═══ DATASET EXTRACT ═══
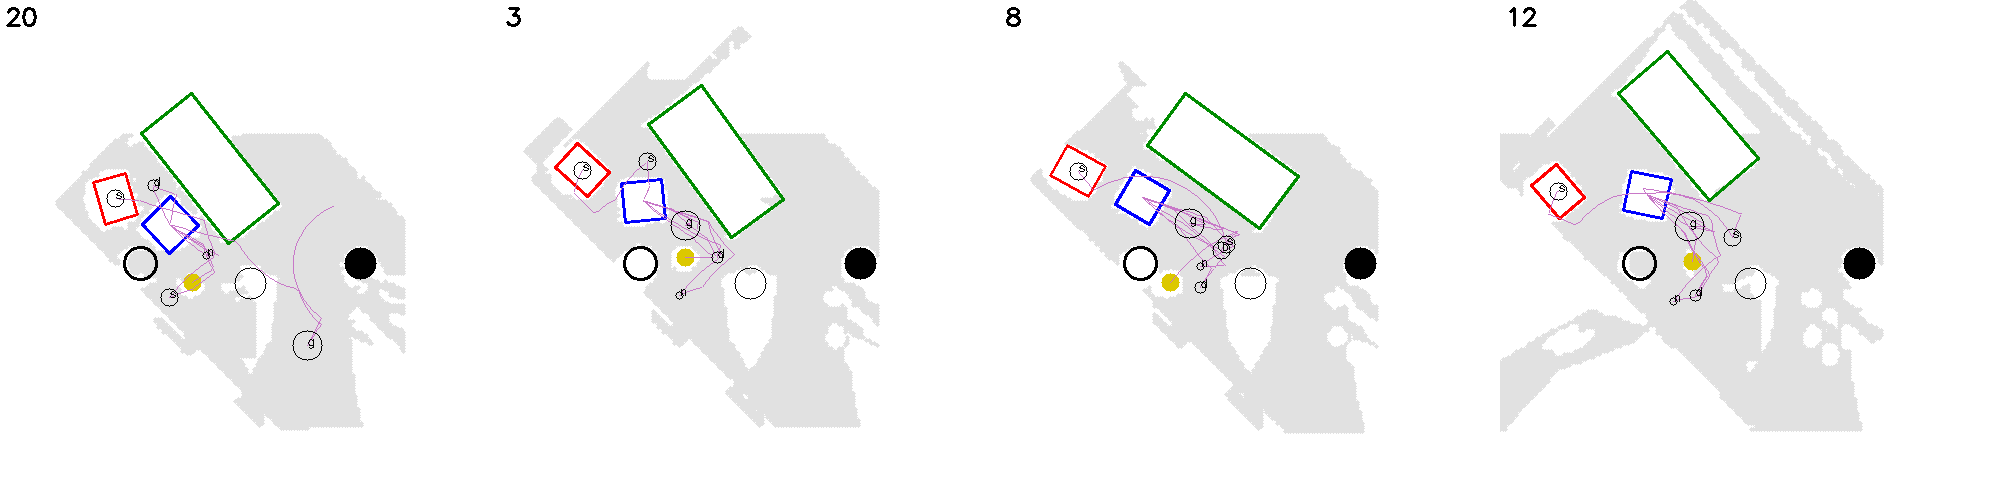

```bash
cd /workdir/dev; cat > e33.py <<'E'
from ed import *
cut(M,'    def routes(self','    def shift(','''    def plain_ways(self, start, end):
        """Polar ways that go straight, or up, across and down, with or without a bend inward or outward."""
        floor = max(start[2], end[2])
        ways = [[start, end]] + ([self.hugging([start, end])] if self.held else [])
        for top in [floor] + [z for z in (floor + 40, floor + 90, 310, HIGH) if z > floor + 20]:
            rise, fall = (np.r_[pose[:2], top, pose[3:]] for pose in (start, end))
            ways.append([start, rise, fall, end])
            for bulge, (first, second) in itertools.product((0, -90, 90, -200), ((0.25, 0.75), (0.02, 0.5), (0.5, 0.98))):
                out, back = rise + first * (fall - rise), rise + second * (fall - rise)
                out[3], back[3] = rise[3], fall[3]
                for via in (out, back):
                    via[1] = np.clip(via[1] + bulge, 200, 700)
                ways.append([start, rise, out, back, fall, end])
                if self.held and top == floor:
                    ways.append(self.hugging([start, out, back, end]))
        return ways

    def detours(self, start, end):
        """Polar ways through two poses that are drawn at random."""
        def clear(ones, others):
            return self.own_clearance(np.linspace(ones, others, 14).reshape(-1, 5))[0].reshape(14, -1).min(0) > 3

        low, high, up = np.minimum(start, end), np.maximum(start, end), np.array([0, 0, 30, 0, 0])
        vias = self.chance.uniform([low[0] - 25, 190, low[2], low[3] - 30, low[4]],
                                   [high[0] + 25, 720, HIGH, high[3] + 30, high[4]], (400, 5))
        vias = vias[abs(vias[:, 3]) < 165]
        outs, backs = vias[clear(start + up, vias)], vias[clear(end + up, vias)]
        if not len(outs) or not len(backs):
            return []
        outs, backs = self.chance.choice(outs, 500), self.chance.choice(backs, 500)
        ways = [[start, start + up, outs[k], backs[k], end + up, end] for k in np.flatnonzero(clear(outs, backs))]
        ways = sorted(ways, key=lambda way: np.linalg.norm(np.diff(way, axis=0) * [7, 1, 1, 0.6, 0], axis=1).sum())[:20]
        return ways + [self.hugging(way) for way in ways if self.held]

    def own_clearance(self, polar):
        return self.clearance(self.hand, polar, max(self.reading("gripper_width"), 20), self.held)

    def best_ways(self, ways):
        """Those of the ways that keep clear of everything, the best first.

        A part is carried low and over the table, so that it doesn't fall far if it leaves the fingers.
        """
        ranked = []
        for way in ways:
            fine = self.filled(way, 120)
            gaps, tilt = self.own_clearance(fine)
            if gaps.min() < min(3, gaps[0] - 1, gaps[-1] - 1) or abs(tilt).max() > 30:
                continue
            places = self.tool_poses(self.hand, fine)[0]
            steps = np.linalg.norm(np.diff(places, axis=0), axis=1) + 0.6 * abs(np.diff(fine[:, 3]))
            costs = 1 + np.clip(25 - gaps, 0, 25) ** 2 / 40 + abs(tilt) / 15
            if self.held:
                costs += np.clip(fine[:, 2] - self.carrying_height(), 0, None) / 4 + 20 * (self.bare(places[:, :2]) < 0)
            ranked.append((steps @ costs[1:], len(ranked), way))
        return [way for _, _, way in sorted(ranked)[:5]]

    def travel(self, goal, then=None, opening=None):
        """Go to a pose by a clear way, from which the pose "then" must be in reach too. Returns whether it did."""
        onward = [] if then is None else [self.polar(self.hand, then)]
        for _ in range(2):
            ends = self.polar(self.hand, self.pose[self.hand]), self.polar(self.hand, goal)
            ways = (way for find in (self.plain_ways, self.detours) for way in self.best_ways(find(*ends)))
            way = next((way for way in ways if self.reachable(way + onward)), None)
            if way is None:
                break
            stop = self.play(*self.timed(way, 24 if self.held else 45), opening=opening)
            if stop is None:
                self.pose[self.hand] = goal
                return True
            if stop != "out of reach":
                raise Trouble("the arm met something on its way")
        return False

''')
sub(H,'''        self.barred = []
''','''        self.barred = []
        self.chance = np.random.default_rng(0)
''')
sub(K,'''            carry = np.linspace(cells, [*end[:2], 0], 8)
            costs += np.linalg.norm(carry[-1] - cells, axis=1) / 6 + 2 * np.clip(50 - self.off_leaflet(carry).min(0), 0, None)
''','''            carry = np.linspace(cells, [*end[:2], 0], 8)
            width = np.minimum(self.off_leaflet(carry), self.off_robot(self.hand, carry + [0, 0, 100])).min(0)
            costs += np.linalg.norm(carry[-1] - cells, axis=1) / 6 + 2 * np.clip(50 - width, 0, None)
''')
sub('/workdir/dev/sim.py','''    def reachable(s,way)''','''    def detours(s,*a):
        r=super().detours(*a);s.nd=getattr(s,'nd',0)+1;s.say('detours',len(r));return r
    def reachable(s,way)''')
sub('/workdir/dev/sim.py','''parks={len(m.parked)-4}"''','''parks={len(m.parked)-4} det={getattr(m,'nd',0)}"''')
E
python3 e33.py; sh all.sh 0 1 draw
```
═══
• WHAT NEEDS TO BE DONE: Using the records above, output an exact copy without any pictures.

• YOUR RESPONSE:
```bash
cd /workdir/dev; cat > e33.py <<'E'
from ed import *
cut(M,'    def routes(self','    def shift(','''    def plain_ways(self, start, end):
        """Polar ways that go straight, or up, across and down, with or without a bend inward or outward."""
        floor = max(start[2], end[2])
        ways = [[start, end]] + ([self.hugging([start, end])] if self.held else [])
        for top in [floor] + [z for z in (floor + 40, floor + 90, 310, HIGH) if z > floor + 20]:
            rise, fall = (np.r_[pose[:2], top, pose[3:]] for pose in (start, end))
            ways.append([start, rise, fall, end])
            for bulge, (first, second) in itertools.product((0, -90, 90, -200), ((0.25, 0.75), (0.02, 0.5), (0.5, 0.98))):
                out, back = rise + first * (fall - rise), rise + second * (fall - rise)
                out[3], back[3] = rise[3], fall[3]
                for via in (out, back):
                    via[1] = np.clip(via[1] + bulge, 200, 700)
                ways.append([start, rise, out, back, fall, end])
                if self.held and top == floor:
                    ways.append(self.hugging([start, out, back, end]))
        return ways

    def detours(self, start, end):
        """Polar ways through two poses that are drawn at random."""
        def clear(ones, others):
            return self.own_clearance(np.linspace(ones, others, 14).reshape(-1, 5))[0].reshape(14, -1).min(0) > 3

        low, high, up = np.minimum(start, end), np.maximum(start, end), np.array([0, 0, 30, 0, 0])
        vias = self.chance.uniform([low[0] - 25, 190, low[2], low[3] - 30, low[4]],
                                   [high[0] + 25, 720, HIGH, high[3] + 30, high[4]], (400, 5))
        vias = vias[abs(vias[:, 3]) < 165]
        outs, backs = vias[clear(start + up, vias)], vias[clear(end + up, vias)]
        if not len(outs) or not len(backs):
            return []
        outs, backs = self.chance.choice(outs, 500), self.chance.choice(backs, 500)
        ways = [[start, start + up, outs[k], backs[k], end + up, end] for k in np.flatnonzero(clear(outs, backs))]
        ways = sorted(ways, key=lambda way: np.linalg.norm(np.diff(way, axis=0) * [7, 1, 1, 0.6, 0], axis=1).sum())[:20]
        return ways + [self.hugging(way) for way in ways if self.held]

    def own_clearance(self, polar):
        return self.clearance(self.hand, polar, max(self.reading("gripper_width"), 20), self.held)

    def best_ways(self, ways):
        """Those of the ways that keep clear of everything, the best first.

        A part is carried low and over the table, so that it doesn't fall far if it leaves the fingers.
        """
        ranked = []
        for way in ways:
            fine = self.filled(way, 120)
            gaps, tilt = self.own_clearance(fine)
            if gaps.min() < min(3, gaps[0] - 1, gaps[-1] - 1) or abs(tilt).max() > 30:
                continue
            places = self.tool_poses(self.hand, fine)[0]
            steps = np.linalg.norm(np.diff(places, axis=0), axis=1) + 0.6 * abs(np.diff(fine[:, 3]))
            costs = 1 + np.clip(25 - gaps, 0, 25) ** 2 / 40 + abs(tilt) / 15
            if self.held:
                costs += np.clip(fine[:, 2] - self.carrying_height(), 0, None) / 4 + 20 * (self.bare(places[:, :2]) < 0)
            ranked.append((steps @ costs[1:], len(ranked), way))
        return [way for _, _, way in sorted(ranked)[:5]]

    def travel(self, goal, then=None, opening=None):
        """Go to a pose by a clear way, from which the pose "then" must be in reach too. Returns whether it did."""
        onward = [] if then is None else [self.polar(self.hand, then)]
        for _ in range(2):
            ends = self.polar(self.hand, self.pose[self.hand]), self.polar(self.hand, goal)
            ways = (way for find in (self.plain_ways, self.detours) for way in self.best_ways(find(*ends)))
            way = next((way for way in ways if self.reachable(way + onward)), None)
            if way is None:
                break
            stop = self.play(*self.timed(way, 24 if self.held else 45), opening=opening)
            if stop is None:
                self.pose[self.hand] = goal
                return True
            if stop != "out of reach":
                raise Trouble("the arm met something on its way")
        return False

''')
sub(H,'''        self.barred = []
''','''        self.barred = []
        self.chance = np.random.default_rng(0)
''')
sub(K,'''            carry = np.linspace(cells, [*end[:2], 0], 8)
            costs += np.linalg.norm(carry[-1] - cells, axis=1) / 6 + 2 * np.clip(50 - self.off_leaflet(carry).min(0), 0, None)
''','''            carry = np.linspace(cells, [*end[:2], 0], 8)
            width = np.minimum(self.off_leaflet(carry), self.off_robot(self.hand, carry + [0, 0, 100])).min(0)
            costs += np.linalg.norm(carry[-1] - cells, axis=1) / 6 + 2 * np.clip(50 - width, 0, None)
''')
sub('/workdir/dev/sim.py','''    def reachable(s,way)''','''    def detours(s,*a):
        r=super().detours(*a);s.nd=getattr(s,'nd',0)+1;s.say('detours',len(r));return r
    def reachable(s,way)''')
sub('/workdir/dev/sim.py','''parks={len(m.parked)-4}"''','''parks={len(m.parked)-4} det={getattr(m,'nd',0)}"''')
E
python3 e33.py; sh all.sh 0 1 draw
```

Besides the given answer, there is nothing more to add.